This week, two stories are in the news about high school girls taking a stand to make a difference in their schools and their communities. Both girls are in power positions, one as a journalist and the other a student body vice president.
Lisie Sabbag writes for the Palo Alto High School magazine Verde.
Wanting to investigate the teen rape issues that gained national attention from the Steubenville story, Sabbag wrote about sexual violence in her hometown, the wealthy community of Palo Alto.
“I interviewed almost 10 different rape survivors, all from Paly. Most of them when they found out I was writing about it came up to me and said they wanted to help out. The two stories I used were very representative….
Teen boys are expected to take advantage of the opportunities at all costs, or else face the ire of their friends, according to Amy, a senior who has experienced this first-hand.
“They [Paly guys] would say, ‘Oh you didn’t want to have sex with her because she’s drunk? You’re such a fag,’” Amy says. “Not that that’s excusable, but there is just as much pressure on guys to have sex and f— everything that moves as there is on girls to be that girl that sleeps with them.”
In West Virginia, Katelyn Campbell, the student body vice president at George Washington High School, refused to attend a school assembly hosted by conservative speaker Pam Stenzel.
Stenzel has a long history of using inflammatory rhetoric to convince young people that they will face dire consequences for becoming sexually active.

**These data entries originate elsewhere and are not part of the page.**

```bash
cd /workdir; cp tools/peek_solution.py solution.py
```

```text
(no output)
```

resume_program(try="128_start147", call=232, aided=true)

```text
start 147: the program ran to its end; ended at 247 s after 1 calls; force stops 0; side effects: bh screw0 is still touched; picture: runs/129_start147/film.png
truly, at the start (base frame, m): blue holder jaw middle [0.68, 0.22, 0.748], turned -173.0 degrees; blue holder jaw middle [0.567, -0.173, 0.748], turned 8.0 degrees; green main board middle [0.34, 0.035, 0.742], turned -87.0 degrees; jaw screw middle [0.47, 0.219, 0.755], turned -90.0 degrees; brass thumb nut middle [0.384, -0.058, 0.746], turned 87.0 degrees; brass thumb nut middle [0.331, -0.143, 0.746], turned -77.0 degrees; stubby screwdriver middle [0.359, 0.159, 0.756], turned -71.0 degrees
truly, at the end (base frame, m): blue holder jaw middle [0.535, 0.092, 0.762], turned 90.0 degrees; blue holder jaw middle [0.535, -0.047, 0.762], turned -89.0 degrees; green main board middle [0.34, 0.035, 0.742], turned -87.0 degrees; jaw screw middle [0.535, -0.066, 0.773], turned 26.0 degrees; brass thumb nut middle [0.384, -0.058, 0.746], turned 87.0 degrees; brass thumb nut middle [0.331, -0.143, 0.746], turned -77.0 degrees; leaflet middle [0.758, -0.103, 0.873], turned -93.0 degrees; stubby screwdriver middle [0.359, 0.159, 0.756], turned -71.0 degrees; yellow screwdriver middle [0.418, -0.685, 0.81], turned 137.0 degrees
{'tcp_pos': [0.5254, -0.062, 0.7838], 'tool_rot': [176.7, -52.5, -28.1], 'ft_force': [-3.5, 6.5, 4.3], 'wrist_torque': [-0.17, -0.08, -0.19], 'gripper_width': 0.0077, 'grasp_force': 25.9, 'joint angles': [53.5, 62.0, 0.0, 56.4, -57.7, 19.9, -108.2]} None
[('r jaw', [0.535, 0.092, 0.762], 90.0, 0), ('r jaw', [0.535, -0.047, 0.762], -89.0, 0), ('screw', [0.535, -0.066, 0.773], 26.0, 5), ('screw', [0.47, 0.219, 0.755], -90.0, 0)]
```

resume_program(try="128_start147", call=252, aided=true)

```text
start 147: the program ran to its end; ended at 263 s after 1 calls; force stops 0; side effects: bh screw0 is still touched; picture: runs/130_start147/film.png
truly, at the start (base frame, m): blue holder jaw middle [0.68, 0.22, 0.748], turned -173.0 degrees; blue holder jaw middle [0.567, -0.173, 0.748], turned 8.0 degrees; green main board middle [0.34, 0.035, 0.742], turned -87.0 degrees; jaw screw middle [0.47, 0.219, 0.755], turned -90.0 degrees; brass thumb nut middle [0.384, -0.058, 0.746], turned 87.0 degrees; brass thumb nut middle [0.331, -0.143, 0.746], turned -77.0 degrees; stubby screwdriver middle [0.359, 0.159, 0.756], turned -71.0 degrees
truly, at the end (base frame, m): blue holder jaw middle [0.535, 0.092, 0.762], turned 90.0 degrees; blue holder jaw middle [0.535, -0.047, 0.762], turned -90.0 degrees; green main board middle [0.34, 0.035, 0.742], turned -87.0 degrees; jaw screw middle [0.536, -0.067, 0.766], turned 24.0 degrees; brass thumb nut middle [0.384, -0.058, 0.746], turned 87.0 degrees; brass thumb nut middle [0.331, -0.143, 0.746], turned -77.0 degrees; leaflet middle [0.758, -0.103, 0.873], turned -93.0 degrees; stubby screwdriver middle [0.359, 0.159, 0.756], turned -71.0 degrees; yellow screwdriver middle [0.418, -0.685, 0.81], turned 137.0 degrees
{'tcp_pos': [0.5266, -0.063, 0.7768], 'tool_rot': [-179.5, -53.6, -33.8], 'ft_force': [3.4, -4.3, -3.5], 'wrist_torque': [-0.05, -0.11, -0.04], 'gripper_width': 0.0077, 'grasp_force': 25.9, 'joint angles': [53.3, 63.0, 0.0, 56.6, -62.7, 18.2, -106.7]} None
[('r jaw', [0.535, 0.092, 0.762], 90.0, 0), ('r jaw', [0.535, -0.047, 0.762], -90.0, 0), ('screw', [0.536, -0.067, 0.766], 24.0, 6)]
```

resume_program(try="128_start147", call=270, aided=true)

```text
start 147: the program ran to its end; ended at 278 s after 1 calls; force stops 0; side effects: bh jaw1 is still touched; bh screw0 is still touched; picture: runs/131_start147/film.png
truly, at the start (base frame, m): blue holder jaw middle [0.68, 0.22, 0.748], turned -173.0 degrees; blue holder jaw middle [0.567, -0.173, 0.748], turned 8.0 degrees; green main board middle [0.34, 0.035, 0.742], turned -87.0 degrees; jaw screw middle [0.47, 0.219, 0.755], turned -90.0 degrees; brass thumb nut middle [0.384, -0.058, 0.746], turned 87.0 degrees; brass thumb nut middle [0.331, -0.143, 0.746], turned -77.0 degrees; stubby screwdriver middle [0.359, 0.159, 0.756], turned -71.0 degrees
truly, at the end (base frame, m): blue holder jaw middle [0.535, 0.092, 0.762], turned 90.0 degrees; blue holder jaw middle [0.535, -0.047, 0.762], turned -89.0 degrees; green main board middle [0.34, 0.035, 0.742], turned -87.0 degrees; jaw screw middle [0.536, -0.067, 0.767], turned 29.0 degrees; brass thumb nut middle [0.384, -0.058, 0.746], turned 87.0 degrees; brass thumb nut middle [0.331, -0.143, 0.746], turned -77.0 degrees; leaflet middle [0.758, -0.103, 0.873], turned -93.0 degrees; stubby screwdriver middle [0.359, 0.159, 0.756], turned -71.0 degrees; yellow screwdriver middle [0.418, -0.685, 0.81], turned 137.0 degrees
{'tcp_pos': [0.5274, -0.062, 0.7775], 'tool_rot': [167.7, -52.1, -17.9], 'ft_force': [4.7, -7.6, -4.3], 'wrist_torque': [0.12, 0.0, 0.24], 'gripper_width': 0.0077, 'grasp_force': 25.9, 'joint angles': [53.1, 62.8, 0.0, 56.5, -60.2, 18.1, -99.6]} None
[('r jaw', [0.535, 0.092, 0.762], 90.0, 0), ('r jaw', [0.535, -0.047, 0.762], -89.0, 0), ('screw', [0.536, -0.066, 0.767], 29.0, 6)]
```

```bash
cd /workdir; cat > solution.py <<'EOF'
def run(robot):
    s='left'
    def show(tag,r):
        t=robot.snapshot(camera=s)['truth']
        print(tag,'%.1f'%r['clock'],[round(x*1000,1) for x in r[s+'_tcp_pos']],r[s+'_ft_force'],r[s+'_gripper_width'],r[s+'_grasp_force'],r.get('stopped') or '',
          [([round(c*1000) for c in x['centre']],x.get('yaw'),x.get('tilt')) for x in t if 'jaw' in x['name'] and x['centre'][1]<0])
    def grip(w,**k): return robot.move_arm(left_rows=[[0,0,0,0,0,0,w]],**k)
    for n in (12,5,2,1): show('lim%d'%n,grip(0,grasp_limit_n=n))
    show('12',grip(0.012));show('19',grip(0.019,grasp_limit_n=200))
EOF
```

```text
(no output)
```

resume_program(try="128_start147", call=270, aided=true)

At GW’s assembly, Stenzel allegedly told students that “if you take birth control, your mother probably hates you” and “I could look at any one of you in the eyes right now and tell if you’re going to be promiscuous.” She also asserted that condoms aren’t safe, and every instance of sexual contact will lead to a sexually transmitted infection.
Campbell refused to attend the assembly, which was funded by a conservative religious organization called “Believe in West Virginia” and advertised with fliers that proclaimed “God’s plan for sexual purity.”
Campbell says that her principal, furious with her, threatened to call the college where she had been accepted, Wellesley, to say that she was a “back stabber” with a “bad character.” Refusing to be silent or back down, Campbell filed a complaint with the ACLU and is speaking publicly about her story.
What happens when girls don’t become elected officials or journalists in their schools? Which stories remain hidden and what issues never come to light?
What happens when girls have the courage to tell the truth about what they see, experience, what they think is important and what’s really going on in their lives?
Females are half of the population. They ought to hold 50% of power positions in their schools. When girls are invisible, all kids lose out.